Toyota’s ability to retain its position as the number-one-selling South African car brand is legendary, as is its knack for giving South African consumers the products they need and want. With stellar vehicles such as the Hilux and Fortuner, some may think that the brand’s dominance extends solely to the commercial sector, but their ability to produce icons such as the Corolla, Conquest and Run-X tells a different story.

The carmaker also has monumental brand cache in other classes where, previously, the Yaris – followed by the first-generation Starlet – were important compact hatch contenders.

With the previous Starlet (launched here in 2020), Toyota reasserted its might once more by proving that “compact” does not have to equate to sub-standard and that their ability to successfully market smaller cars remains firmly intact. 

Toyota now brings an even sharper offering to the table with the significantly updated Starlet, heeding customers’ calls for more tech, an improved driving experience and increased value.

VALUE BOOST

Sourced from the same factory in India as the market rival Suzuki Baleno, the Starlet’s updated looks are spearheaded by a modernised front end that shows off a new headlight design (LED projector type on the top two derivatives), set in a new grille with large chromed wings on either side of the Toyota badge.
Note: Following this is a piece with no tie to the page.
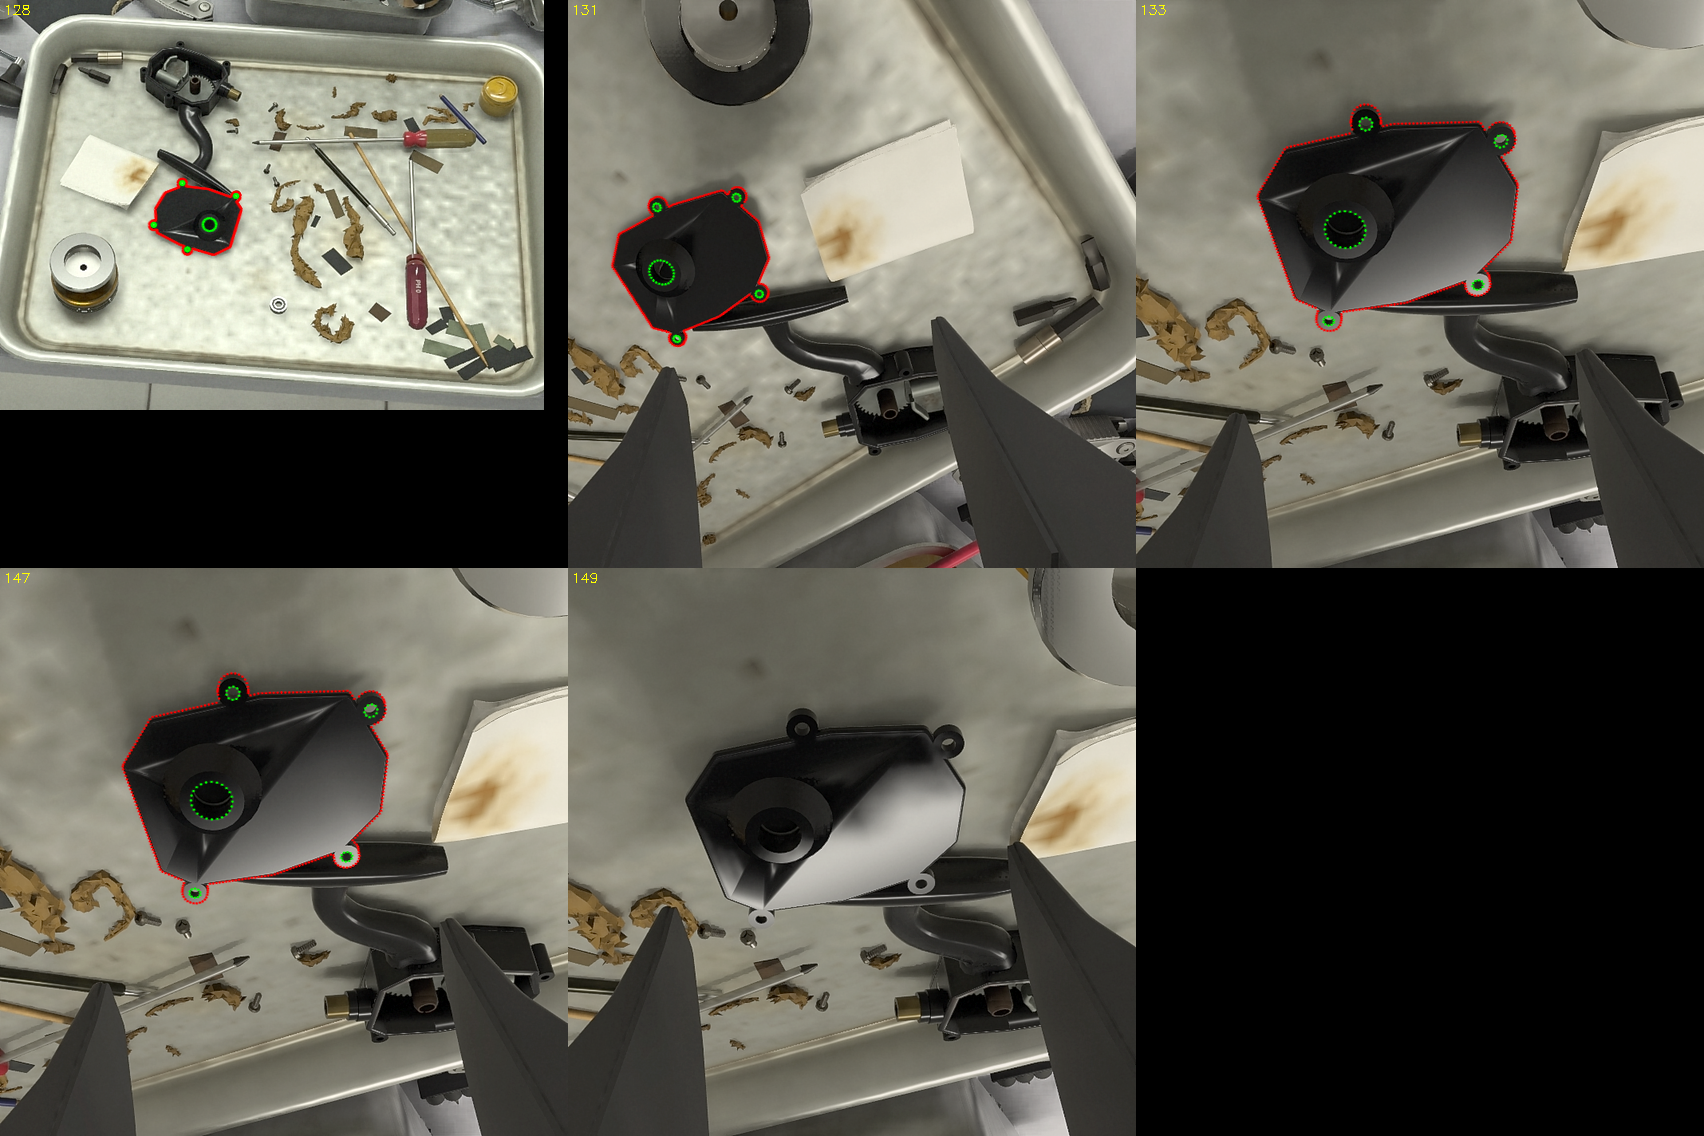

Chromed fog light surrounds (excluded from the entry-level derivative) flank a distinctive honeycomb grille framed by a bold grey plastic frame. 

Sleek new side panels and doors are a massive departure from the rounded shape of the previous car, making the overall design more streamlined and sporty, while new taillights and a redesigned bumper neatly round out the overall picture. 

The line-up includes five Starlet derivatives in three grade levels: Xi, Xs, and Xr. All derivatives boast a new two-tone dashboard in grey and black, with either blue or black door panels. Xi and Xs models are distinguished from the Xr by mock carbon-fibre accents, while chrome details – scattered across the latter’s cabin – give it a remarkably premium feel. Safety is taken care of by two front airbags in the Xi and Xs (six airbags for the Xr), along with vehicle stability control and anti-lock brakes with electronic brake-force distribution.

Further upgrades to the cabin bring a 7” touchscreen to the Xi and Xs models, while the Xr receives a 9” high-resolution touchscreen. Apple CarPlay and Android Auto functionality are offered as standard, as is 15Gb of data with the brand standard Toyota Connect Wi-Fi system.

FRUGAL DRIVE

Our launch drive took place on a remarkably warm autumn day in Cape Town, allowing us to put the Starlet’s automatic climate control system to good use. The system is standard on all Starlet models, although only the Xr has dedicated air vents at the rear. A sliding centre armrest between the front seats, three USB charging ports, cruise control, and keyless entry for the Xr derivative enhance Starlet’s value proposition. 

Driving time during the launch was limited to a tour around the peninsula, where we stretched the Starlet’s new 1.5-litre normally aspirated four-cylinder engine. Although slight, the power premium over the previous car is noticeable. Combined with either the four-speed manual or five-speed auto, the Starlet is sufficiently eager that it won’t disappoint in a hurry. Its best attribute in the performance department is that it sips fuel at a claimed rate of 5.4 l/100 km – a welcome bonus in the age of exorbitant petrol prices. In real-world conditions, you are likely to maintain an average closer to 6.4 l/100 km as we did at the coast, especially since the Starlet is roomy enough for up to five passengers while filling the deep, 314-litre luggage space will also affect its inherent frugality.

LAST WORD

The Starlet has already proven itself a popular alternative to entrenched B-segment competitors. Buyers looking for good value, modern functionality, excellent build quality, and Toyota’s unmatched national dealer footprint will be hard-pressed to get much more car for less money.